Recipe: Yummy With Mentsuyu! The Golden Ratio for Fried Pork Cutlet Rice Bowl or Chicken & Egg Rice Bowl!

  • 2 min read
  • Dec 14, 2021

With Mentsuyu! The Golden Ratio for Fried Pork Cutlet Rice Bowl or Chicken & Egg Rice Bowl!. The Golden Ratio for Fried Pork Cutlet Rice Bowl or Chicken & Egg Rice Bowl!. I've always made it this way. The Golden Ratio for Fried Pork Cutlet Rice Bowl or Chicken & Egg Rice Bowl! cutlet Pork cutlet • Japanese leek (onion.

With Mentsuyu! The Golden Ratio for Fried Pork Cutlet Rice Bowl or Chicken & Egg Rice Bowl! Mix the sauce ingredients together in a saucepan until just boiling. Pour the sauce into a frying pan and boil the onions. Add the pork cutlet to the frying pan. You can have With Mentsuyu! The Golden Ratio for Fried Pork Cutlet Rice Bowl or Chicken & Egg Rice Bowl! using 9 ingredients and 11 steps. Here is how you make that.

Ingredients of With Mentsuyu! The Golden Ratio for Fried Pork Cutlet Rice Bowl or Chicken & Egg Rice Bowl!

  1. It’s 1 of cutlet Pork cutlet.
  2. It’s 1/2 of Japanese leek (onion).
  3. You need 2 tbsp of ○Mentsuyu (3x concentrate).
  4. Prepare 70 ml of ○Water.
  5. Prepare 1 tsp of ○Soy sauce.
  6. You need 1 tsp of ○Sugar.
  7. It’s 1 tbsp of ○Sake.
  8. You need 1 tbsp of ○Mirin.
  9. You need 2 of Eggs.

Cover with a beaten egg and cook until the egg sets. Fill a large bowl not quite full of rice and pork. Coat pork with panko breadcrumbs and set aside on a platter. To enjoy Chicken Katsudon, serve the golden fried chicken cutlet with savory-sweet onions cooked in dashi and eggs over hot steamed rice in a bowl.

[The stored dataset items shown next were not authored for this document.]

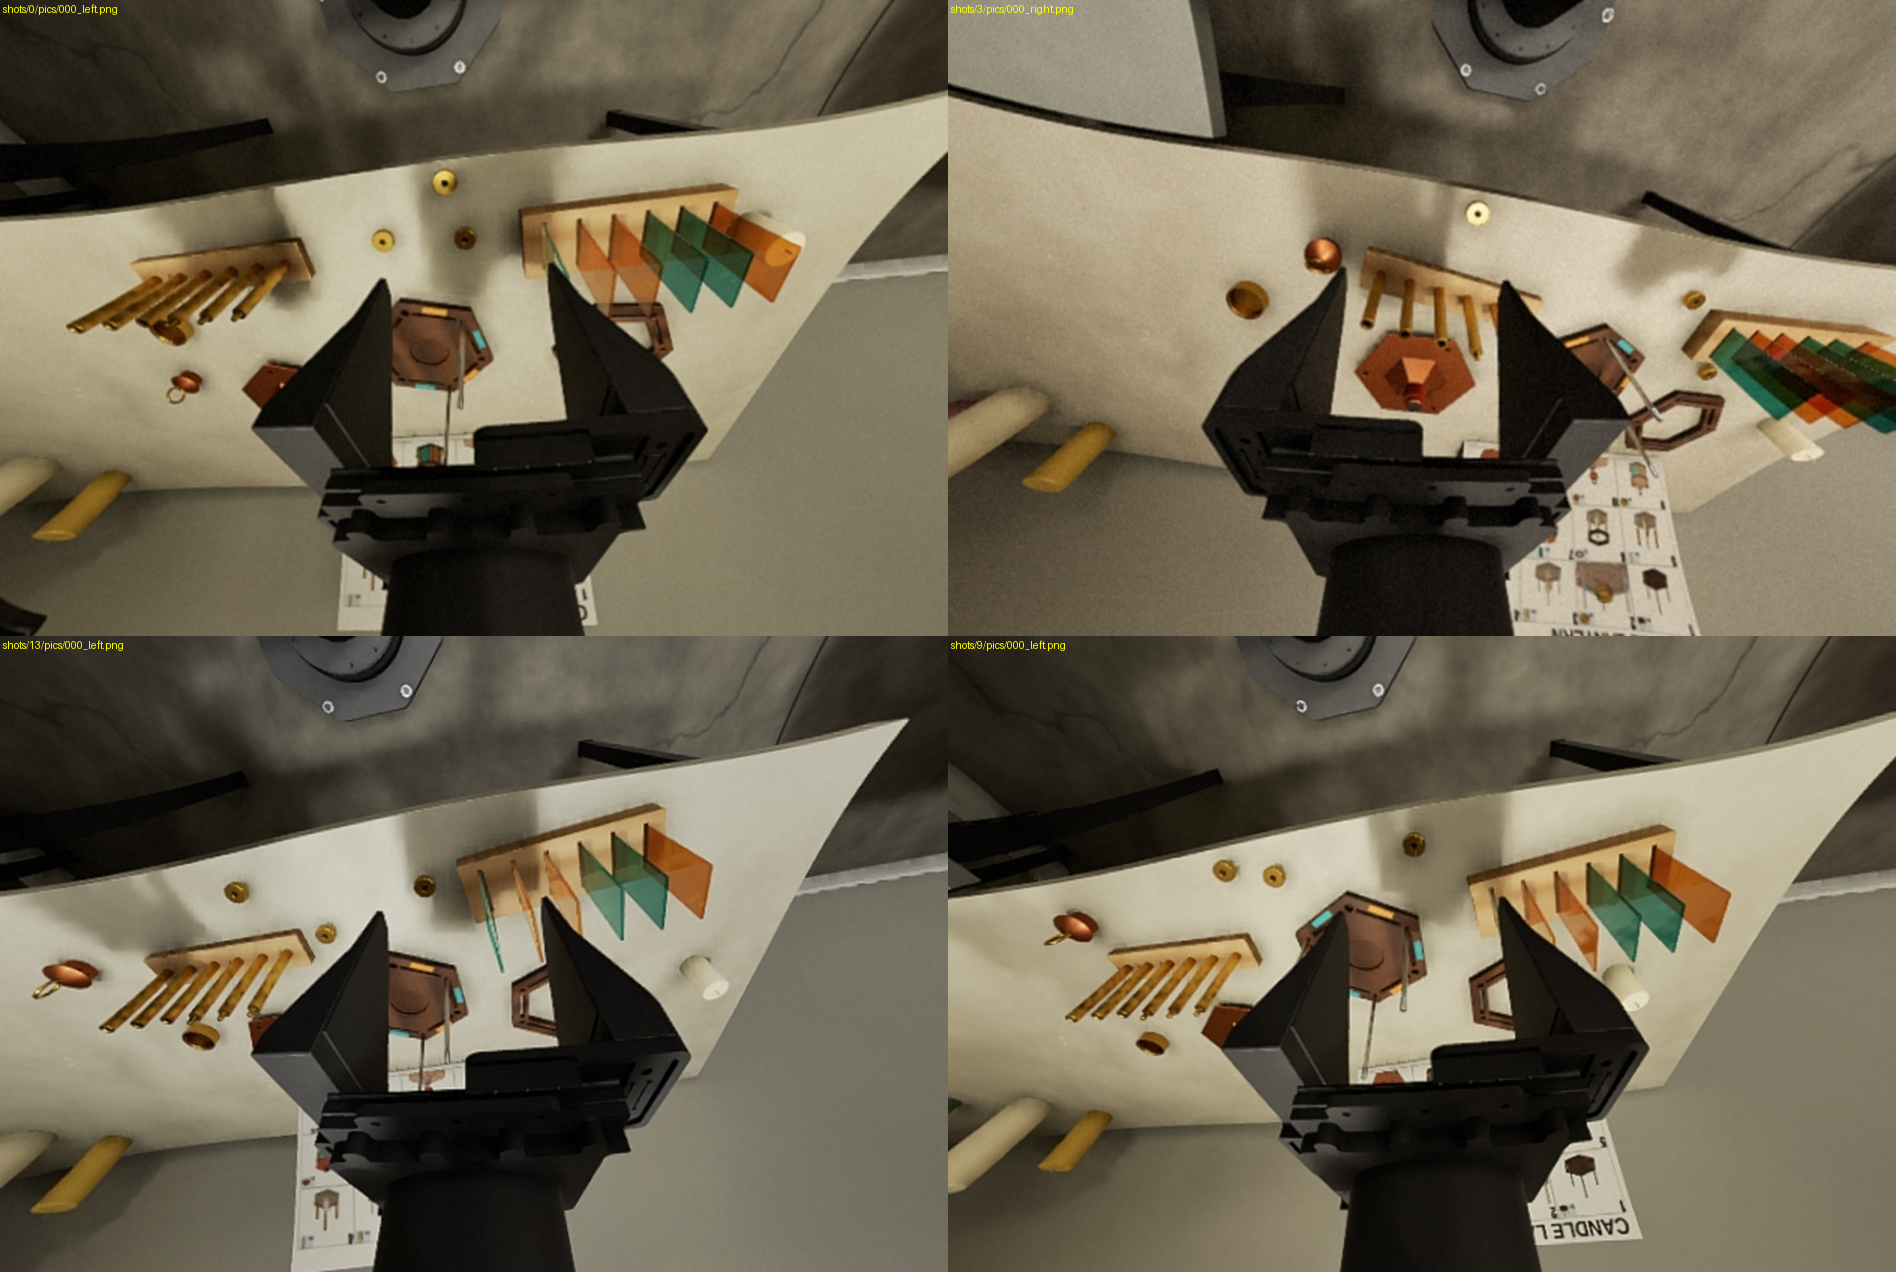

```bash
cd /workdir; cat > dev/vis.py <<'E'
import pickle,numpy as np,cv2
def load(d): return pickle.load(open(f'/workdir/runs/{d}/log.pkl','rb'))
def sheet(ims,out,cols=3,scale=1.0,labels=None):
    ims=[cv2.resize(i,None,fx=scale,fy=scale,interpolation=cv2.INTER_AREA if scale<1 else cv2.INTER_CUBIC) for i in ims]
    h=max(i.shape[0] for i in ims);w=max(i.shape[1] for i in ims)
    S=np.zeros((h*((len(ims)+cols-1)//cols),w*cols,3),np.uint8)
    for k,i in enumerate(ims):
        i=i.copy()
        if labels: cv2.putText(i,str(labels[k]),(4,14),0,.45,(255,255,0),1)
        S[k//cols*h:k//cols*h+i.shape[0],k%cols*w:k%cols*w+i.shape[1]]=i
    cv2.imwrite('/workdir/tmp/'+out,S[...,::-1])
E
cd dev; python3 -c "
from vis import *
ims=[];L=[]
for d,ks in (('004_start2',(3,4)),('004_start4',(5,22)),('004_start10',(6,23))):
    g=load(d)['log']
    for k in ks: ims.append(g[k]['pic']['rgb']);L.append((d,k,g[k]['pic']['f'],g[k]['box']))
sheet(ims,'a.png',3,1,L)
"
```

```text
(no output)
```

With Mentsuyu! The Golden Ratio for Fried Pork Cutlet Rice Bowl or Chicken & Egg Rice Bowl! step by step

  1. Today I made a fried pork cutlet rice bowl. If the cutlet is cold, microwave to warm. Cut into bite-sized pieces.. With Mentsuyu! The Golden Ratio for Fried Pork Cutlet Rice Bowl or Chicken & Egg Rice Bowl!
  2. Diagonally slice the leek. Combine the ○ ingredients. Use a frying pan! I recommend a deep or small frying pan..
  3. Bring to a boil..
  4. Plop in the pork cutlet!.
  5. Let it simmer a bit..
  6. Fill up a bowl with cooked rice..
  7. Break the eggs! You want them to be fluffy and only half-cooked right? Please see. https://cookpad.com/us/recipes/147415-how-to-half-cook-an-egg-for-oyakodon-or-katsudon (see recipe).
  8. Adjust the doneness of the eggs to your preferences!.
  9. Boom!.
  10. Flavored Sauce Katsudon from Gunma Prefecture! The Japanese Worcestershire-style Sauce Version.. https://cookpad.com/us/recipes/152946-quick-enoki-mushroom-carrot-stir-fry (see recipe).
  11. The Taste of Gunma Prefecture! Sauce Katsudon. https://cookpad.com/us/recipes/154872-kastu-rice-bowl-with-gunma-prefecture-style-sauce (see recipe).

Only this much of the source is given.